La découverte de l’hiver, du jardinage (encore du travail !) et d’un nouveau métier.

La première chose que j’ai faite en arrivant en France c’est acheter une machine à laver. Un jour, j’avais fait la lessive et quand je suis sortie de la maison pour étendre le linge, ça va, le linge était bien mou. Il faisait très froid, il y avait du verglas. J’ai secoué ma blouse de travail, je l’ai claquée devant moi, elle était en nylon et là d’un coup, ça l’a glacée tout de suite, elle est devenue toute dure, comme du caoutchouc, on aurait dit un fantôme.
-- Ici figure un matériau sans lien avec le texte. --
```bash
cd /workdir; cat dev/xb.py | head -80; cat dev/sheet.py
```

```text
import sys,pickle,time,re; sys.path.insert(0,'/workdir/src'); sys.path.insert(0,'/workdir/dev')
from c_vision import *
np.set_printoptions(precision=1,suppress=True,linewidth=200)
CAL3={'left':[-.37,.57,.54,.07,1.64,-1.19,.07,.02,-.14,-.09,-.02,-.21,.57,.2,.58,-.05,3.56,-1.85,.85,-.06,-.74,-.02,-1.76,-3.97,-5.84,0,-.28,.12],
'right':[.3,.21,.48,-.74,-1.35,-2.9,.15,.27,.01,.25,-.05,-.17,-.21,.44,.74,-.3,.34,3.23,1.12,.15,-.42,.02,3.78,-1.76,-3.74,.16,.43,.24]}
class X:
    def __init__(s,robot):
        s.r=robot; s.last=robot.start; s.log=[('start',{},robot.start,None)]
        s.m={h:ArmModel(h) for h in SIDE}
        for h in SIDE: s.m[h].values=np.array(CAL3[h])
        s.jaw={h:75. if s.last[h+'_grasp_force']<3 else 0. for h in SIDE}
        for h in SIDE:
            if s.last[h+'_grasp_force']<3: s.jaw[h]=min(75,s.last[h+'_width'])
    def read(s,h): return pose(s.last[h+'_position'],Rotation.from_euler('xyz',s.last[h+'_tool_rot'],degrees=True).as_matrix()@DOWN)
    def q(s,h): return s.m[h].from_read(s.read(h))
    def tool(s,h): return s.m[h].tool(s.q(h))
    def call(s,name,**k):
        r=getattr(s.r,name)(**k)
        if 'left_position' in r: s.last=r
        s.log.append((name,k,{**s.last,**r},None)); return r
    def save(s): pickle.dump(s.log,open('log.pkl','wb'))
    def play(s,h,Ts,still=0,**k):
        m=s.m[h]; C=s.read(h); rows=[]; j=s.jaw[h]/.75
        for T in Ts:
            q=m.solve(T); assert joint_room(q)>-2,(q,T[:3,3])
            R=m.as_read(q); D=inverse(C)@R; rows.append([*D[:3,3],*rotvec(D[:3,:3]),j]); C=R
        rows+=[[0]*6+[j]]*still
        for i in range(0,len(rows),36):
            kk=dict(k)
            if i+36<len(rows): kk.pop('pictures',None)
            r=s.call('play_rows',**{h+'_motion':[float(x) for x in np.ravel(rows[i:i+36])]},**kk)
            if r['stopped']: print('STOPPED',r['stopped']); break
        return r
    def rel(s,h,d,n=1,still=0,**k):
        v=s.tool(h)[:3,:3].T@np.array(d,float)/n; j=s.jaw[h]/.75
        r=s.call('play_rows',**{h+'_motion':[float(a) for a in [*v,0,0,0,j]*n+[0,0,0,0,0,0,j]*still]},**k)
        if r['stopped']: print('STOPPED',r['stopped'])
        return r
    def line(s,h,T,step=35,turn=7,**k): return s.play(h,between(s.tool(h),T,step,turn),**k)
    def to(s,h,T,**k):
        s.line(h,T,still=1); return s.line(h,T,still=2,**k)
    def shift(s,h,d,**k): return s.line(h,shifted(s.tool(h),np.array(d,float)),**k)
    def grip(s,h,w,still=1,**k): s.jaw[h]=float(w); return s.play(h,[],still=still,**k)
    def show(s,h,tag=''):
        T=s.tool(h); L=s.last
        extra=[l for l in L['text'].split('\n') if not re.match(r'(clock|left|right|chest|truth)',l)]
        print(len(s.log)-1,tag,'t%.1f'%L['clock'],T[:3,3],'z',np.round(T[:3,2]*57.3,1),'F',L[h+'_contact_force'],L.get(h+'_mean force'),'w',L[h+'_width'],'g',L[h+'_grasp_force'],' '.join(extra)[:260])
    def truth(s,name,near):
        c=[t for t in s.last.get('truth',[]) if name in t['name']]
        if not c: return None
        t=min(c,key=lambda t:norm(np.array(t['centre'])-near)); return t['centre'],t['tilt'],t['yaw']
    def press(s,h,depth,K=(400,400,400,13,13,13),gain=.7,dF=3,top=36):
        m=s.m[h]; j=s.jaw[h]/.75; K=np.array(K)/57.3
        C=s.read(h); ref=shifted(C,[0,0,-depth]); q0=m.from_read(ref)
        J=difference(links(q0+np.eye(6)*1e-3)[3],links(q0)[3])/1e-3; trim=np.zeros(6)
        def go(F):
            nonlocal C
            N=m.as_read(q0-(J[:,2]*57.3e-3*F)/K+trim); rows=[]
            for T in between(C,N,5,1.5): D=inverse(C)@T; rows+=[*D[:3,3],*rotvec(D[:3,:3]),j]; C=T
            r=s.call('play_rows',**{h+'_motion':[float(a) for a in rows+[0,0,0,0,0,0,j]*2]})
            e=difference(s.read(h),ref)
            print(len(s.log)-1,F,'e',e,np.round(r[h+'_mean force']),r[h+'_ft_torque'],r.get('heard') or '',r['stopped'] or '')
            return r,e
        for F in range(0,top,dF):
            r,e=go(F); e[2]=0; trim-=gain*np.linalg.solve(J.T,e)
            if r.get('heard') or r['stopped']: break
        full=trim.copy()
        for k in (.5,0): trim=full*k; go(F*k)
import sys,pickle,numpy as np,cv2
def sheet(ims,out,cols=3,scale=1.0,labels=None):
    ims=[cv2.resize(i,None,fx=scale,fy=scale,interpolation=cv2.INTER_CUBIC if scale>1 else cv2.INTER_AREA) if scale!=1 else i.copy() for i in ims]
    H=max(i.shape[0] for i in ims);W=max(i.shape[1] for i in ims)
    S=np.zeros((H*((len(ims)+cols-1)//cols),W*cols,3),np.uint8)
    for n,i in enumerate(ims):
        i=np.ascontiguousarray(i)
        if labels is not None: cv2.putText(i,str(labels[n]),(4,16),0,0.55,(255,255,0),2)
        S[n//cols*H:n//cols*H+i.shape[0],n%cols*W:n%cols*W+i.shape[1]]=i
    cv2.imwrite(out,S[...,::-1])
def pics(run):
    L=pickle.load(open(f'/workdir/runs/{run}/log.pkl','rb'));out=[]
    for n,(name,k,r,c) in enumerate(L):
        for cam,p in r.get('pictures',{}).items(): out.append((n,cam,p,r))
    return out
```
J’ai eu peur ! À Annie, une voisine qui passait par là, je lui ai demandé ce qui se passait. Elle était morte de rire ! C’est jamais arrivé, en Tunisie, même s’il fait un peu froid.

J’avais une machine, mais quand je voulais laver des grands trucs comme des couvertures, comme les laveries avec des machines pour huit ou seize kilos n’existaient pas, j’allais au lavoir, sous le pont où passe le train. Moi ça m’amusait de rester vers les femmes, j’aimais bien, c’était toutes des Algériennes, c’était mes copines. J’aimais bien entendre parler des histoires. Sans me mêler des histoires des autres, je suis curieuse.

Un dimanche, en 1979, on avait travaillé toute la semaine, même le samedi, pour faire des heures supplémentaires. J’ai ouvert la fenêtre, j’ai vu tout blanc j’ai pris peur ! J’ai dit à Mohamed « Mohamed, réveille-toi, c’est tout blanc ! » Il m’a répondu : « C’est rien, ça, c’est de la neige ». « C’est quoi, la neige ?!? » Il m’a dit que c’était comme ça, en France, en hiver, il tombe de la neige. Petit à petit j’ai pris l’habitude…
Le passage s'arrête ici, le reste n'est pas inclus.